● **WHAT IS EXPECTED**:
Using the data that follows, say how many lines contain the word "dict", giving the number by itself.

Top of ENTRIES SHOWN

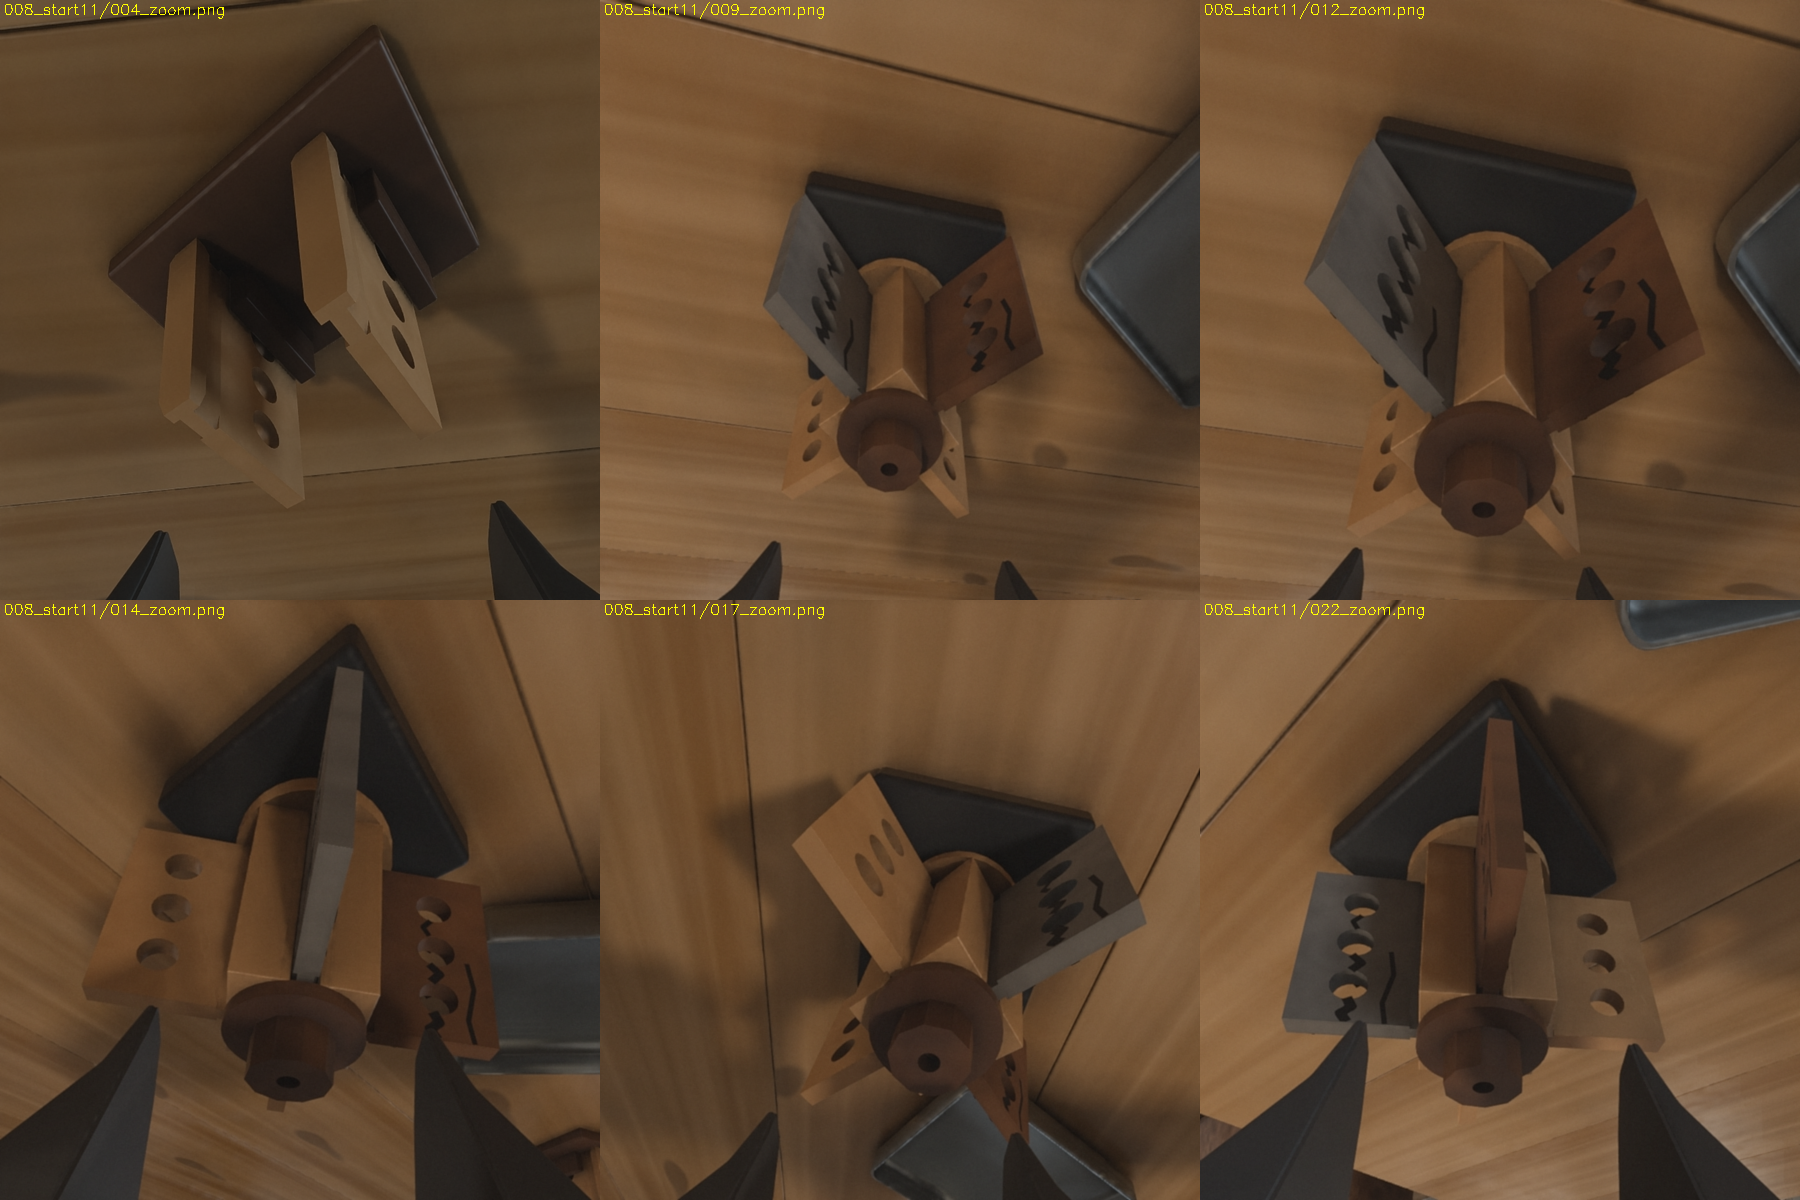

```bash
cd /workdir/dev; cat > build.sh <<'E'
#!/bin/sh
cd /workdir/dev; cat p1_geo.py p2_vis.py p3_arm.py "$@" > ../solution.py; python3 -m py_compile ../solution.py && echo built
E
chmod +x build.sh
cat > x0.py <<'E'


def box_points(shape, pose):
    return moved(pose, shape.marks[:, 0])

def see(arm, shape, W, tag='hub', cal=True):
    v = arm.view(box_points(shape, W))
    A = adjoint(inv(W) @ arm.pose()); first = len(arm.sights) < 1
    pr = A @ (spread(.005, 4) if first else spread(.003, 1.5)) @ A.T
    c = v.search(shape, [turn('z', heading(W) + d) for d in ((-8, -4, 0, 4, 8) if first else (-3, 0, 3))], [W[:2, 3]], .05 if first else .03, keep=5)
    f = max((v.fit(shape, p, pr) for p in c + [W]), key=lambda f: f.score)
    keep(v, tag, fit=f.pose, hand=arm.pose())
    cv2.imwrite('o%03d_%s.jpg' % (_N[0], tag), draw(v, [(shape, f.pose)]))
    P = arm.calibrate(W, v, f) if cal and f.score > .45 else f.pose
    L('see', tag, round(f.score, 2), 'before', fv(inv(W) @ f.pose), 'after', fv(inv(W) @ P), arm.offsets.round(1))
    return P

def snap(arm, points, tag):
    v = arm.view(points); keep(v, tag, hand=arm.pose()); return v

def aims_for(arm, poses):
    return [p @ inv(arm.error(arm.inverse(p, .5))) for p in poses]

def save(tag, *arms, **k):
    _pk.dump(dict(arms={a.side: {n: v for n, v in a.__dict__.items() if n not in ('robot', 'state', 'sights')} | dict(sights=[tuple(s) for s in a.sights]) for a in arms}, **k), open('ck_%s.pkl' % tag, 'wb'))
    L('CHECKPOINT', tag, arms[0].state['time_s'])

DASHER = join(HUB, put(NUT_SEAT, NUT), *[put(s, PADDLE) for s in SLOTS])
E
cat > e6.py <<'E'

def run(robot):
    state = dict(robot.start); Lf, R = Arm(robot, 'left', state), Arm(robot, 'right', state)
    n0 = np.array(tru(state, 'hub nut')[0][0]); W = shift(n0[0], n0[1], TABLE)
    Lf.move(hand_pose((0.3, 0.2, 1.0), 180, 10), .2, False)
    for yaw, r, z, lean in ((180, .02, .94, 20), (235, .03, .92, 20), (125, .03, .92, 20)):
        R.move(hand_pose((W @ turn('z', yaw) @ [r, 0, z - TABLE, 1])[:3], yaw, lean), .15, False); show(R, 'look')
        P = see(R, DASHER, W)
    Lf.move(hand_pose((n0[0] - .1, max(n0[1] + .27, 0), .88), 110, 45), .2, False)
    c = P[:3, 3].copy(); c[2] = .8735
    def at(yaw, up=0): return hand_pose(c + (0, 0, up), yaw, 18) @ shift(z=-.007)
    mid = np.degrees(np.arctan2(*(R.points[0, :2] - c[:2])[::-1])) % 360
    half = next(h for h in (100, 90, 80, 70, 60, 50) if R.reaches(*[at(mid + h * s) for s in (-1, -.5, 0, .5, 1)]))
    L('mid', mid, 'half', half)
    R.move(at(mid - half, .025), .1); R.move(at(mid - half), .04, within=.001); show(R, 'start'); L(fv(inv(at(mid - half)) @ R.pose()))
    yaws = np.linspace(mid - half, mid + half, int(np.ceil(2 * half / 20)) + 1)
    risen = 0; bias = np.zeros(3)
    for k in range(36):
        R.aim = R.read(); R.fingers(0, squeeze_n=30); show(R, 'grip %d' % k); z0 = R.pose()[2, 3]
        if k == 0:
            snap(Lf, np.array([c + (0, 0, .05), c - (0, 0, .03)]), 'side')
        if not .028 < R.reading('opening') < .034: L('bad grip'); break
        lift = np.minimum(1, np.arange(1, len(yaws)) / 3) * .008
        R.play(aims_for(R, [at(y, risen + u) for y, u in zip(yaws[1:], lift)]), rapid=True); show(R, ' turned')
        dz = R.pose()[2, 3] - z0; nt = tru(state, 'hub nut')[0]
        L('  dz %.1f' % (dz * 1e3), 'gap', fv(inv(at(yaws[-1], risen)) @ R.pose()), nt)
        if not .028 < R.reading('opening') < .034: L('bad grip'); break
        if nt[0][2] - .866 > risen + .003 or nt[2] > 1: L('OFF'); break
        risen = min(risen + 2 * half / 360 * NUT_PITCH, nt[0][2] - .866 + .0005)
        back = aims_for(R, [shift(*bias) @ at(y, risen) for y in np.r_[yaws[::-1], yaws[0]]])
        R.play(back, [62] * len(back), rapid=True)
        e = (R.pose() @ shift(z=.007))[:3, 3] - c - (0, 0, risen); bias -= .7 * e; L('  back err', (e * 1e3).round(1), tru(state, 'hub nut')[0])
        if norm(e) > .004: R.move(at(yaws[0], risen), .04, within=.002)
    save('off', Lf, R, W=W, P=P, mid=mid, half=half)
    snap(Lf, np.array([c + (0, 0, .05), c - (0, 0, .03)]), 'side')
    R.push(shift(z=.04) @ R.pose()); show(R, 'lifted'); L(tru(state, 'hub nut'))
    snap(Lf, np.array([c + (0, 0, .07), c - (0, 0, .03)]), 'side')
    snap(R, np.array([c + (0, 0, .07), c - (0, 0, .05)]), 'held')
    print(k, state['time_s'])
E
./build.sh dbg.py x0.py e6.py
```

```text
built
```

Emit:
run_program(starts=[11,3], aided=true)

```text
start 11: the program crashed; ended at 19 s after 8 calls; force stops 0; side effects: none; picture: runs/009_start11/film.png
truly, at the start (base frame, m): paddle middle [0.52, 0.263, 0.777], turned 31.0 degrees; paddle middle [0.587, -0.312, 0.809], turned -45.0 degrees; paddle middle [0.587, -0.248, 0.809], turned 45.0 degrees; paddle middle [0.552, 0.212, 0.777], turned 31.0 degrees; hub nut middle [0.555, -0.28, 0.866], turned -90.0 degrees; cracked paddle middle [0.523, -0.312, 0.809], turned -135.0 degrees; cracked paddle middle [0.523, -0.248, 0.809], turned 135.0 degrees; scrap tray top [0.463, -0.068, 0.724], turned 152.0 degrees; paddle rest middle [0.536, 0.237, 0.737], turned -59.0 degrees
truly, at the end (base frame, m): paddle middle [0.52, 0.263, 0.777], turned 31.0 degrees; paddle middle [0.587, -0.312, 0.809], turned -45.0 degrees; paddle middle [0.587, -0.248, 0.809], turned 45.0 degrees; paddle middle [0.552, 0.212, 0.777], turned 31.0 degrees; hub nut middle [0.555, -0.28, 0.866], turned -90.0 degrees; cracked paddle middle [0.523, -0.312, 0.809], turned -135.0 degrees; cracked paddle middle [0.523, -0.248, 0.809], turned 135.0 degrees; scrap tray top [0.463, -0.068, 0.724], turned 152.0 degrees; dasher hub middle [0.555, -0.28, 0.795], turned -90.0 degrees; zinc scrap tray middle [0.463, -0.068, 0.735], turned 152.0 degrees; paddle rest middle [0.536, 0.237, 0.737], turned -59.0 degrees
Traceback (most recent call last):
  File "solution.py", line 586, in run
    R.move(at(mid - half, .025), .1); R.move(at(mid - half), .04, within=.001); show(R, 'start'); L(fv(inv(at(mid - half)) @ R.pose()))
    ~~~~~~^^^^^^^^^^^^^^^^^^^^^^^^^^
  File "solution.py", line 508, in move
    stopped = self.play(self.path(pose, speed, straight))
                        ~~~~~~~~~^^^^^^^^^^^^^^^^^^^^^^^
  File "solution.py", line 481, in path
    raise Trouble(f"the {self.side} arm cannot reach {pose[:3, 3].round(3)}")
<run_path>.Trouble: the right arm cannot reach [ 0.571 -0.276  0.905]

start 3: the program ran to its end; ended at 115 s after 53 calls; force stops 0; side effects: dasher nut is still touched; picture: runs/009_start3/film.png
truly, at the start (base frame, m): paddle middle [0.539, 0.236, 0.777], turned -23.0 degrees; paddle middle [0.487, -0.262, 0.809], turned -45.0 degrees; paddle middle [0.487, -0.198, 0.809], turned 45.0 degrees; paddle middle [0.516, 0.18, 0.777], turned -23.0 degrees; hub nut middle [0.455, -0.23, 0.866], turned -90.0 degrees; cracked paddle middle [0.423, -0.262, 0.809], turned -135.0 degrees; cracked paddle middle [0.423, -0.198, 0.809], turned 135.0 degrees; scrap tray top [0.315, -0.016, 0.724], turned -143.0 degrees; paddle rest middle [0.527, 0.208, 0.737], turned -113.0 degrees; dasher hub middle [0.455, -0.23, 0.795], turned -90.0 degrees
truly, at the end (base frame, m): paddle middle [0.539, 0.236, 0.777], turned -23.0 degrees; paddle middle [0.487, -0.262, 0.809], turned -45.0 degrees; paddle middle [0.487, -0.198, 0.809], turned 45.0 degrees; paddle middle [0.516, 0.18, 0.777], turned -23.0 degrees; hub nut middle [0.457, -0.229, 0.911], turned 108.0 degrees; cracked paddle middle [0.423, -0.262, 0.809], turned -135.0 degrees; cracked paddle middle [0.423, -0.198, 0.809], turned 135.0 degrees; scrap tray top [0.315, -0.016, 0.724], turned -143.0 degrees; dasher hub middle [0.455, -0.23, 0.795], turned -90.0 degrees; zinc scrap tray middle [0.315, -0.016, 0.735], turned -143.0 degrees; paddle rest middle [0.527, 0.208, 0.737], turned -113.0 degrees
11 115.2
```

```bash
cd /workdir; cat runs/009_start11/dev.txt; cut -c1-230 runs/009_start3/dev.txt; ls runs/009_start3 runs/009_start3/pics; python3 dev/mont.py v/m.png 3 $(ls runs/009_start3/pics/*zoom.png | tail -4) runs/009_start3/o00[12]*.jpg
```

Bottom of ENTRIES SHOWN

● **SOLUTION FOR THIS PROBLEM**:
2